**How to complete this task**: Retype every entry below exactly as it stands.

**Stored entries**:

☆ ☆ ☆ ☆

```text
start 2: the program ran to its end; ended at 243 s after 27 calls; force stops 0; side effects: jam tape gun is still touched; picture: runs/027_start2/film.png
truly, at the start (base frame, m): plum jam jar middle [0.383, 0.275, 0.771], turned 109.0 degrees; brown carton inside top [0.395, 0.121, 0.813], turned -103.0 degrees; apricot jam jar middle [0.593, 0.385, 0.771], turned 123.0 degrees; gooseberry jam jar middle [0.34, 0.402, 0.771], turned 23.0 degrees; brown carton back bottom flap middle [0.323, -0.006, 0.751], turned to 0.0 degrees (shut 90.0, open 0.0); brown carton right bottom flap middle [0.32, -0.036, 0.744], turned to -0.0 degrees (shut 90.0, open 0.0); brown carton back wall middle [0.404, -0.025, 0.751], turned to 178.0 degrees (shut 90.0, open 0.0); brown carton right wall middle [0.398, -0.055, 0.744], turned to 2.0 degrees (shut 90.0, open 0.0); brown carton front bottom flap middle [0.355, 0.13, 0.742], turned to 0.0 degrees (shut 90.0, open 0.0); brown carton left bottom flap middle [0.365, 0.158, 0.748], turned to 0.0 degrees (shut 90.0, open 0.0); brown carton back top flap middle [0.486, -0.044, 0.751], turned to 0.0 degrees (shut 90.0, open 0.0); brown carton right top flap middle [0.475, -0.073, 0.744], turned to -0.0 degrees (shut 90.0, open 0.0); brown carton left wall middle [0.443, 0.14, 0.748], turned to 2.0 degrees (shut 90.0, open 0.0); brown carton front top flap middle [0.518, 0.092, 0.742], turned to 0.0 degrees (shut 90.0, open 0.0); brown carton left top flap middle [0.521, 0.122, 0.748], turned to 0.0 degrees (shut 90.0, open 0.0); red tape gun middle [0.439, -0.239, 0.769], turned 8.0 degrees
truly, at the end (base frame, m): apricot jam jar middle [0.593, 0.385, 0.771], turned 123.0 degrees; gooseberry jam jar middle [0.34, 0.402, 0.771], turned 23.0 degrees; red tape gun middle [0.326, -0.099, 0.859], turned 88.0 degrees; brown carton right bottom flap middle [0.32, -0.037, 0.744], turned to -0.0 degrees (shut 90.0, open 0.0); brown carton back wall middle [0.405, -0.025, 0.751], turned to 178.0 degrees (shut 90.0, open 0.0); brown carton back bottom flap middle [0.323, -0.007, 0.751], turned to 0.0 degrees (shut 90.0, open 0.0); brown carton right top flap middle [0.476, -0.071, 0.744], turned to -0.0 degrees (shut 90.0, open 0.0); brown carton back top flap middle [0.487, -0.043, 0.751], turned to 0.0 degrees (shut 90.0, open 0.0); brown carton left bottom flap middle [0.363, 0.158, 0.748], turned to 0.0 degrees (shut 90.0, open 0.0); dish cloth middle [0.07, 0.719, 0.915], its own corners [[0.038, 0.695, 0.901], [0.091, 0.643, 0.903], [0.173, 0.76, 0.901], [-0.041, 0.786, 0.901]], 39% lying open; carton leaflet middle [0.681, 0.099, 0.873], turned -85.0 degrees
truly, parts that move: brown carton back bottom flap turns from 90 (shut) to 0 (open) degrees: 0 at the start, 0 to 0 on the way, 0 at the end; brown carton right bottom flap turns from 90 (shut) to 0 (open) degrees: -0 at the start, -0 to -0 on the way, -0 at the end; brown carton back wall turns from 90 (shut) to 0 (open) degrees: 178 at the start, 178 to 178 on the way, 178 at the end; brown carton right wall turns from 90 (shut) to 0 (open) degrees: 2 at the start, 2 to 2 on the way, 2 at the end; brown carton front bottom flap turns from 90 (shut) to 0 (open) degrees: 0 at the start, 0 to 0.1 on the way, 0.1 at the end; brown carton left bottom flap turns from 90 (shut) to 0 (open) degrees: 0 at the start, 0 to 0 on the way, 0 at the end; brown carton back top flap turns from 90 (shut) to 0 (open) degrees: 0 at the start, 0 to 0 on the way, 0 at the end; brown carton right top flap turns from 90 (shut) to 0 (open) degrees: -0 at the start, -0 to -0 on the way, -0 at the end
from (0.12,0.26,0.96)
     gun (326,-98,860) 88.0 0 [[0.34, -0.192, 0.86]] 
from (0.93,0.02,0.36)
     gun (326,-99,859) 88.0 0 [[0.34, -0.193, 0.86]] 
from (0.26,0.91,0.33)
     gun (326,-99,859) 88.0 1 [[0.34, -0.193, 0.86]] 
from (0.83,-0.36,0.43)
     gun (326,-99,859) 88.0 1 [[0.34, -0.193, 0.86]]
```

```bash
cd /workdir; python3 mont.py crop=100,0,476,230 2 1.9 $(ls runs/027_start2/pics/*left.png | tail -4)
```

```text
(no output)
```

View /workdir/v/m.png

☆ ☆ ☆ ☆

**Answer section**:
```text
start 2: the program ran to its end; ended at 243 s after 27 calls; force stops 0; side effects: jam tape gun is still touched; picture: runs/027_start2/film.png
truly, at the start (base frame, m): plum jam jar middle [0.383, 0.275, 0.771], turned 109.0 degrees; brown carton inside top [0.395, 0.121, 0.813], turned -103.0 degrees; apricot jam jar middle [0.593, 0.385, 0.771], turned 123.0 degrees; gooseberry jam jar middle [0.34, 0.402, 0.771], turned 23.0 degrees; brown carton back bottom flap middle [0.323, -0.006, 0.751], turned to 0.0 degrees (shut 90.0, open 0.0); brown carton right bottom flap middle [0.32, -0.036, 0.744], turned to -0.0 degrees (shut 90.0, open 0.0); brown carton back wall middle [0.404, -0.025, 0.751], turned to 178.0 degrees (shut 90.0, open 0.0); brown carton right wall middle [0.398, -0.055, 0.744], turned to 2.0 degrees (shut 90.0, open 0.0); brown carton front bottom flap middle [0.355, 0.13, 0.742], turned to 0.0 degrees (shut 90.0, open 0.0); brown carton left bottom flap middle [0.365, 0.158, 0.748], turned to 0.0 degrees (shut 90.0, open 0.0); brown carton back top flap middle [0.486, -0.044, 0.751], turned to 0.0 degrees (shut 90.0, open 0.0); brown carton right top flap middle [0.475, -0.073, 0.744], turned to -0.0 degrees (shut 90.0, open 0.0); brown carton left wall middle [0.443, 0.14, 0.748], turned to 2.0 degrees (shut 90.0, open 0.0); brown carton front top flap middle [0.518, 0.092, 0.742], turned to 0.0 degrees (shut 90.0, open 0.0); brown carton left top flap middle [0.521, 0.122, 0.748], turned to 0.0 degrees (shut 90.0, open 0.0); red tape gun middle [0.439, -0.239, 0.769], turned 8.0 degrees
truly, at the end (base frame, m): apricot jam jar middle [0.593, 0.385, 0.771], turned 123.0 degrees; gooseberry jam jar middle [0.34, 0.402, 0.771], turned 23.0 degrees; red tape gun middle [0.326, -0.099, 0.859], turned 88.0 degrees; brown carton right bottom flap middle [0.32, -0.037, 0.744], turned to -0.0 degrees (shut 90.0, open 0.0); brown carton back wall middle [0.405, -0.025, 0.751], turned to 178.0 degrees (shut 90.0, open 0.0); brown carton back bottom flap middle [0.323, -0.007, 0.751], turned to 0.0 degrees (shut 90.0, open 0.0); brown carton right top flap middle [0.476, -0.071, 0.744], turned to -0.0 degrees (shut 90.0, open 0.0); brown carton back top flap middle [0.487, -0.043, 0.751], turned to 0.0 degrees (shut 90.0, open 0.0); brown carton left bottom flap middle [0.363, 0.158, 0.748], turned to 0.0 degrees (shut 90.0, open 0.0); dish cloth middle [0.07, 0.719, 0.915], its own corners [[0.038, 0.695, 0.901], [0.091, 0.643, 0.903], [0.173, 0.76, 0.901], [-0.041, 0.786, 0.901]], 39% lying open; carton leaflet middle [0.681, 0.099, 0.873], turned -85.0 degrees
truly, parts that move: brown carton back bottom flap turns from 90 (shut) to 0 (open) degrees: 0 at the start, 0 to 0 on the way, 0 at the end; brown carton right bottom flap turns from 90 (shut) to 0 (open) degrees: -0 at the start, -0 to -0 on the way, -0 at the end; brown carton back wall turns from 90 (shut) to 0 (open) degrees: 178 at the start, 178 to 178 on the way, 178 at the end; brown carton right wall turns from 90 (shut) to 0 (open) degrees: 2 at the start, 2 to 2 on the way, 2 at the end; brown carton front bottom flap turns from 90 (shut) to 0 (open) degrees: 0 at the start, 0 to 0.1 on the way, 0.1 at the end; brown carton left bottom flap turns from 90 (shut) to 0 (open) degrees: 0 at the start, 0 to 0 on the way, 0 at the end; brown carton back top flap turns from 90 (shut) to 0 (open) degrees: 0 at the start, 0 to 0 on the way, 0 at the end; brown carton right top flap turns from 90 (shut) to 0 (open) degrees: -0 at the start, -0 to -0 on the way, -0 at the end
from (0.12,0.26,0.96)
     gun (326,-98,860) 88.0 0 [[0.34, -0.192, 0.86]] 
from (0.93,0.02,0.36)
     gun (326,-99,859) 88.0 0 [[0.34, -0.193, 0.86]] 
from (0.26,0.91,0.33)
     gun (326,-99,859) 88.0 1 [[0.34, -0.193, 0.86]] 
from (0.83,-0.36,0.43)
     gun (326,-99,859) 88.0 1 [[0.34, -0.193, 0.86]]
```

```bash
cd /workdir; python3 mont.py crop=100,0,476,230 2 1.9 $(ls runs/027_start2/pics/*left.png | tail -4)
```

```text
(no output)
```

View /workdir/v/m.png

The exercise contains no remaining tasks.